- Born: 1886 Berlin, Germany
- Died: 1984 (aged 97–98) Hawaii, US
- Citizenship: American

= Waldemar von Zedtwitz =

German-American bridge player

Baron Waldemar Konrad von Zedtwitz (May 8, 1896 – October 5, 1984) was a German-born American bridge player and administrator.

== Early life ==
Von Zedtwitz was born in Berlin, Germany. His mother was Mary Elizabeth Breckinridge Caldwell, daughter of American businessman William Shakespeare Caldwell (eldest son of James H. Caldwell), one of Louisville's first millionaires by the late 1850s, and sister of Mary Gwendoline, Marquise des Monstiers-Mérinville. His father was Baron Moritz Curt von Zedtwitz, a German diplomat who belonged to the old Zedtwitz noble family, which rose under the Electorate of Saxony. His parents were married in June 1890. His father died in a boating accident on August 18, 1896, when he was just three months old.

He was educated at Berlin and Bern, and later served in the German cavalry during World War I. He became a naturalized American citizen.

==Career==
He was a lexicographer and linguist.

Von Zedtwitz was a keen backgammon player, winning a major tournament at age 82. He lived for 47 years in New York City before relocating to Hawaii in 1977. He died in Hawaii in 1984.

He was friends with Harold Vanderbilt, the inventor of contract bridge, and became an early and enthusiastic competitor and promoter of the game, including a tour of Europe.

Von Zedtwitz was 1932 president of the American Bridge League, one of the organizations whose merger established the American Contract Bridge League (ACBL) in 1937. The ACBL credits him with saving it by his emergency service as president in 1948 and 1949. He was a founder of the World Bridge Federation.

=== ACBL Hall of Fame ===
Von Zedtwitz was inducted into its hall of fame by The Bridge World in 1966, which brought the number of members to nine.
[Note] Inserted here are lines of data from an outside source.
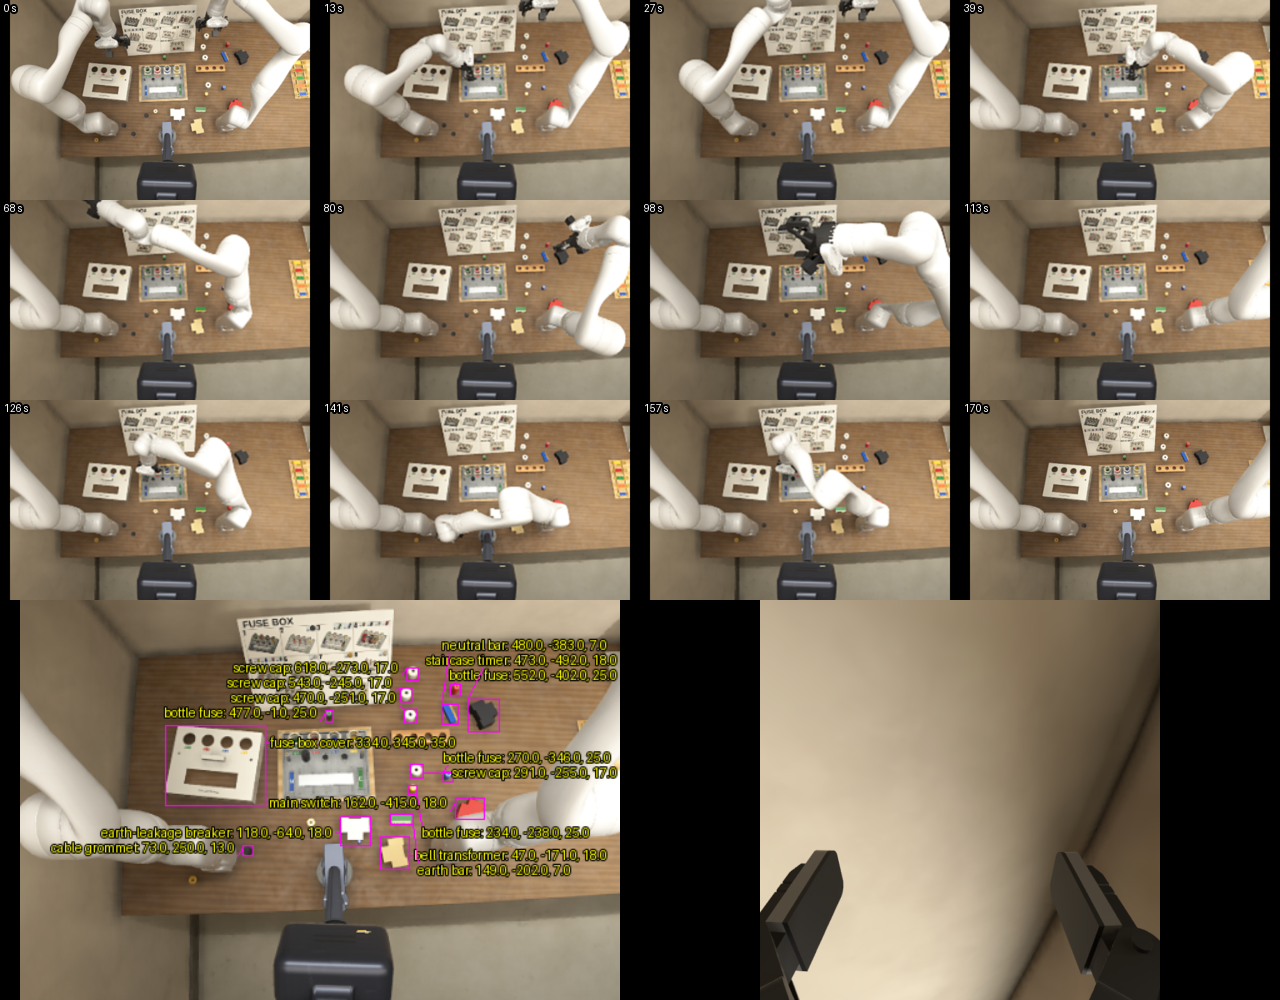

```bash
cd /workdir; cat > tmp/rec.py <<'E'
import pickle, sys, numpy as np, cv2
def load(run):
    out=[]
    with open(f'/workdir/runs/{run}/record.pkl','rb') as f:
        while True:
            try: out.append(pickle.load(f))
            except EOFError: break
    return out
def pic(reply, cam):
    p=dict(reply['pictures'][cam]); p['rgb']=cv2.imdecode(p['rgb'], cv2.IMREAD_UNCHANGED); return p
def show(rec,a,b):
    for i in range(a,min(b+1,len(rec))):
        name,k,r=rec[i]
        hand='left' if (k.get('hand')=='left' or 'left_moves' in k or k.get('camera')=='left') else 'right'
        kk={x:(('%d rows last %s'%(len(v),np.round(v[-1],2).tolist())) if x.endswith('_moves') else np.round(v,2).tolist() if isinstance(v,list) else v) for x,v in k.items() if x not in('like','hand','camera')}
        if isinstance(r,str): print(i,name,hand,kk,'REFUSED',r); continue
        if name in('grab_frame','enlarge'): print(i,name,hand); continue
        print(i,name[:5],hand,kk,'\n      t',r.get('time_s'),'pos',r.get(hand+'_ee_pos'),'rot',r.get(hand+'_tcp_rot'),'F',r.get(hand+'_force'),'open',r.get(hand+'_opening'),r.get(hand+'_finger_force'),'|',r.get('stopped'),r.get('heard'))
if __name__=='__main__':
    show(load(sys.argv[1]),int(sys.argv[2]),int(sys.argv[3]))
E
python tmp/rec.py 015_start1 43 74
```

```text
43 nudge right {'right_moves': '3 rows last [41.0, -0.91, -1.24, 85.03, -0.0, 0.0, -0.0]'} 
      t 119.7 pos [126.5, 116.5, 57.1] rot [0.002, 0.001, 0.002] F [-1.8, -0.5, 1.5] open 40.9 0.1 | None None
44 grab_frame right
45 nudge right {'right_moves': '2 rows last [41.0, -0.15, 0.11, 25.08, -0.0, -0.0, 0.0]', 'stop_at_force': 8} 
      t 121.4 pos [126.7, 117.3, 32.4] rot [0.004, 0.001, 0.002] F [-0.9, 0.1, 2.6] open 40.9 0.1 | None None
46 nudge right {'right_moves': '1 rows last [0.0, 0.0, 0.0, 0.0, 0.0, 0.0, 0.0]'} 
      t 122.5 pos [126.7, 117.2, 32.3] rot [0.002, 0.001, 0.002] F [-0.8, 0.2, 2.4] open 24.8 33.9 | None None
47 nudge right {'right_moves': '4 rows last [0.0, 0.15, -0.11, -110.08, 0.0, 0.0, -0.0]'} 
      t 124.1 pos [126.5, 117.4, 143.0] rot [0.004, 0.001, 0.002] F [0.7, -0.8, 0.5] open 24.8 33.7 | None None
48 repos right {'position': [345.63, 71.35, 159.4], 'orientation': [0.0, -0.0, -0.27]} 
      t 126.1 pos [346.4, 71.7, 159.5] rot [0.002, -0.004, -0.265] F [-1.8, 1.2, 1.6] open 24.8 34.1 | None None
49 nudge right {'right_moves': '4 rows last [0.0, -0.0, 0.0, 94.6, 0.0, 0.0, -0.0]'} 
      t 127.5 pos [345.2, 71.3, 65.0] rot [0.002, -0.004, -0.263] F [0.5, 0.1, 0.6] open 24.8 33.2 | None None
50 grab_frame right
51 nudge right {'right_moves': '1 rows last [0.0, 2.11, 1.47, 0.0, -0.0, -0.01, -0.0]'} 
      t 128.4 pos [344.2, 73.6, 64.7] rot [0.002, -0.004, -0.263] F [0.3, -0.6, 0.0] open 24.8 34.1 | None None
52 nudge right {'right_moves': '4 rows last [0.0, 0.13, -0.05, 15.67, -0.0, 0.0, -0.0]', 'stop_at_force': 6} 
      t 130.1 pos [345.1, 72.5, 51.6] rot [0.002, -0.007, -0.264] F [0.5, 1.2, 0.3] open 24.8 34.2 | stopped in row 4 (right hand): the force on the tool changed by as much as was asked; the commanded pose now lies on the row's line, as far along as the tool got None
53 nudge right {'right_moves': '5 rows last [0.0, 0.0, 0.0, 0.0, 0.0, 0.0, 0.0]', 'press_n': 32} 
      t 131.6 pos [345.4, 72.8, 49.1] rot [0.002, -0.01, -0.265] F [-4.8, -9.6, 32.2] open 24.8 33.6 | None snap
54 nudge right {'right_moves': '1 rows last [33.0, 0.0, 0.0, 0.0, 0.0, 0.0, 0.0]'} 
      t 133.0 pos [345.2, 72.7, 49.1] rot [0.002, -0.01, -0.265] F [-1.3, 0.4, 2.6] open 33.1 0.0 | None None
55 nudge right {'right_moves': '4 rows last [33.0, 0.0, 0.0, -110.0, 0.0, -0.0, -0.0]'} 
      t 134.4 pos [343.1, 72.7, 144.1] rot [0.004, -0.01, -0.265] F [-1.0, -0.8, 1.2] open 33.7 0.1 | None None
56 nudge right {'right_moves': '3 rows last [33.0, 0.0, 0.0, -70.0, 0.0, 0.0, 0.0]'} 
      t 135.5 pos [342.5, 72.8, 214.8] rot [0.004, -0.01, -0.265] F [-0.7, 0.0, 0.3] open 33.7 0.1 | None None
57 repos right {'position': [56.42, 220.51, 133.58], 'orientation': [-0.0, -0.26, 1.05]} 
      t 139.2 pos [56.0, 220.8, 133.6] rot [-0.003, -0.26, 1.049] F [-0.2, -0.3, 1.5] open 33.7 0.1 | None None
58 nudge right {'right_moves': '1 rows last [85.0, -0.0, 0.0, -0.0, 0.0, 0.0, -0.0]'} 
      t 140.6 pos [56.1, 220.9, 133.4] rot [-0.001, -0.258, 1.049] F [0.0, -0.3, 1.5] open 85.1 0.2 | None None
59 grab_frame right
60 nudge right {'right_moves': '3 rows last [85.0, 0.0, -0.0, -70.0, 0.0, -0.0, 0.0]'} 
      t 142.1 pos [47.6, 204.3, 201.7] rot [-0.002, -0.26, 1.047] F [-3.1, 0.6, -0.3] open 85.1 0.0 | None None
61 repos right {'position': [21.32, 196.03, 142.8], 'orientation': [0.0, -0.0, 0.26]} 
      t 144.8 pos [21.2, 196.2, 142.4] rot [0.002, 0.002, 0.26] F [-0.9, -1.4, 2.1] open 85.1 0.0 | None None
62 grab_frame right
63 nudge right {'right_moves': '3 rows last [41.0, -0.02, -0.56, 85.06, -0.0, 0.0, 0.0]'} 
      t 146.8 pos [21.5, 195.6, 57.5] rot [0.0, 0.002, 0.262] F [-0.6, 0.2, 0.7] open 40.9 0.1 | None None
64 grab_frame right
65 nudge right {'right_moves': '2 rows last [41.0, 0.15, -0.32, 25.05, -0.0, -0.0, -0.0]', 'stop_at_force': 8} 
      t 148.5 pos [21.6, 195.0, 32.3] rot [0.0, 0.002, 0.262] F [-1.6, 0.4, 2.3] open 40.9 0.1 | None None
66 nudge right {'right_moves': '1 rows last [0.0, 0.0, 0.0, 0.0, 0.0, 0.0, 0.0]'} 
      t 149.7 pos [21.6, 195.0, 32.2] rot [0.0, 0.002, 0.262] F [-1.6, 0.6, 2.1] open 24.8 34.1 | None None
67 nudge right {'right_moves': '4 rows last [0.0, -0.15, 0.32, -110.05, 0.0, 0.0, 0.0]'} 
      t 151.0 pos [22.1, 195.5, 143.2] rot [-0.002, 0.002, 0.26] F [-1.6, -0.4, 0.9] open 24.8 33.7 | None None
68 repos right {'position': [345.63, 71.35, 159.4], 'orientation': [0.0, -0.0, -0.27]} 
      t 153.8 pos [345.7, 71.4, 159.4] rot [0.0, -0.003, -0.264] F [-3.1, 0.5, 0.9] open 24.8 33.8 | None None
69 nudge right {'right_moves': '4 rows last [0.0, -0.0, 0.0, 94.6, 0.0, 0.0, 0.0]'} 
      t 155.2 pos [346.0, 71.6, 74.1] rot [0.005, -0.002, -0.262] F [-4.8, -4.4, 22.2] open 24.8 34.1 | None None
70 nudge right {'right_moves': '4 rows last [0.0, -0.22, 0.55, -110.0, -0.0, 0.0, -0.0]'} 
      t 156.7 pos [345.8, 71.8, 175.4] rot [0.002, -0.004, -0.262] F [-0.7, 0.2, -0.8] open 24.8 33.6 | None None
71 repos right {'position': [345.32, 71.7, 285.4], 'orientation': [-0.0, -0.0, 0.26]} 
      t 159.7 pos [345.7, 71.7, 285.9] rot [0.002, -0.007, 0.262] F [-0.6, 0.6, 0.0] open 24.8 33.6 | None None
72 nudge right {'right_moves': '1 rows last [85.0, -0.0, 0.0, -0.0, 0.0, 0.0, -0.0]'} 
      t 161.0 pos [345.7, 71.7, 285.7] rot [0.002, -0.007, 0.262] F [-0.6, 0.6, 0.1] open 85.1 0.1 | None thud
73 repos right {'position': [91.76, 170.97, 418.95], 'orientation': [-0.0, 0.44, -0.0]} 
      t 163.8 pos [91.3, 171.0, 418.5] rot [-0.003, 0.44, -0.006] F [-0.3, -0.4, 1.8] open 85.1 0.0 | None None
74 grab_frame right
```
They were made founding members of the ACBL Hall of Fame in 1995.

===Von Zedtwitz Award===
The ACBL Hall of Fame established the von Zedtwitz Award to be given to living or deceased individual(s) who have achieved prominence in the game of bridge and have an outstanding tournament record but who may not have been in the limelight for a significant period of time. Each year, as many as two recipients may be selected by the Hall of Fame Committee whenever deemed appropriate.

==Bridge accomplishments==

===Honors===

- ACBL Hall of Fame, 1966

===Wins===

- North American Bridge Championships (20)
  - Master Individual (1) 1936
  - von Zedtwitz Life Master Pairs (1) 1930
  - Wernher Open Pairs (1) 1946
  - Fall National Open Pairs (2) 1928, 1937
  - Vanderbilt (3) 1930, 1932, 1940
  - Barclay Trophy (1) 1948
  - Spingold (1) 1930
  - Masters Team of 4 (1) 1937
  - Chicago Mixed Board-a-Match (4) 1940, 1942, 1945, 1965
  - Reisinger (2) 1932, 1945
  - Spingold (3) 1941, 1947, 1953

===Runners-up===

- North American Bridge Championships
  - von Zedtwitz Life Master Pairs (2) 1933, 1939
  - Wernher Open Pairs (2) 1938, 1953
  - Fall National Open Pairs (3) 1933, 1942, 1955
  - Vanderbilt (6) 1937, 1938, 1943, 1945, 1946, 1960
  - Spingold (1) 1933
  - Masters Team of 4 (1) 1936
  - Mitchell Board-a-Match Teams (1) 1952
  - Chicago Mixed Board-a-Match (3) 1933, 1935, 1956
  - Reisinger (7) 1930, 1933, 1938, 1939, 1941, 1942, 1964
  - Spingold (5) 1940, 1945, 1949, 1950, 1963

==Personal life==
In 1929, Baron Von Zedtwitz bought a duplex penthouse apartment in New York City from Lloyd C. Griscom at 812 Park Avenue, the James Edwin Ruthven Carpenter Jr. designed housing cooperative on the southwest corner of 75th Street. He lived in the apartment "with old masters decorating his walls" until he moved to Hawaii in 1977.

Zedtwitz, a lifelong bachelor, died in Hawaii on October 5, 1984 from respiratory problems following a stroke.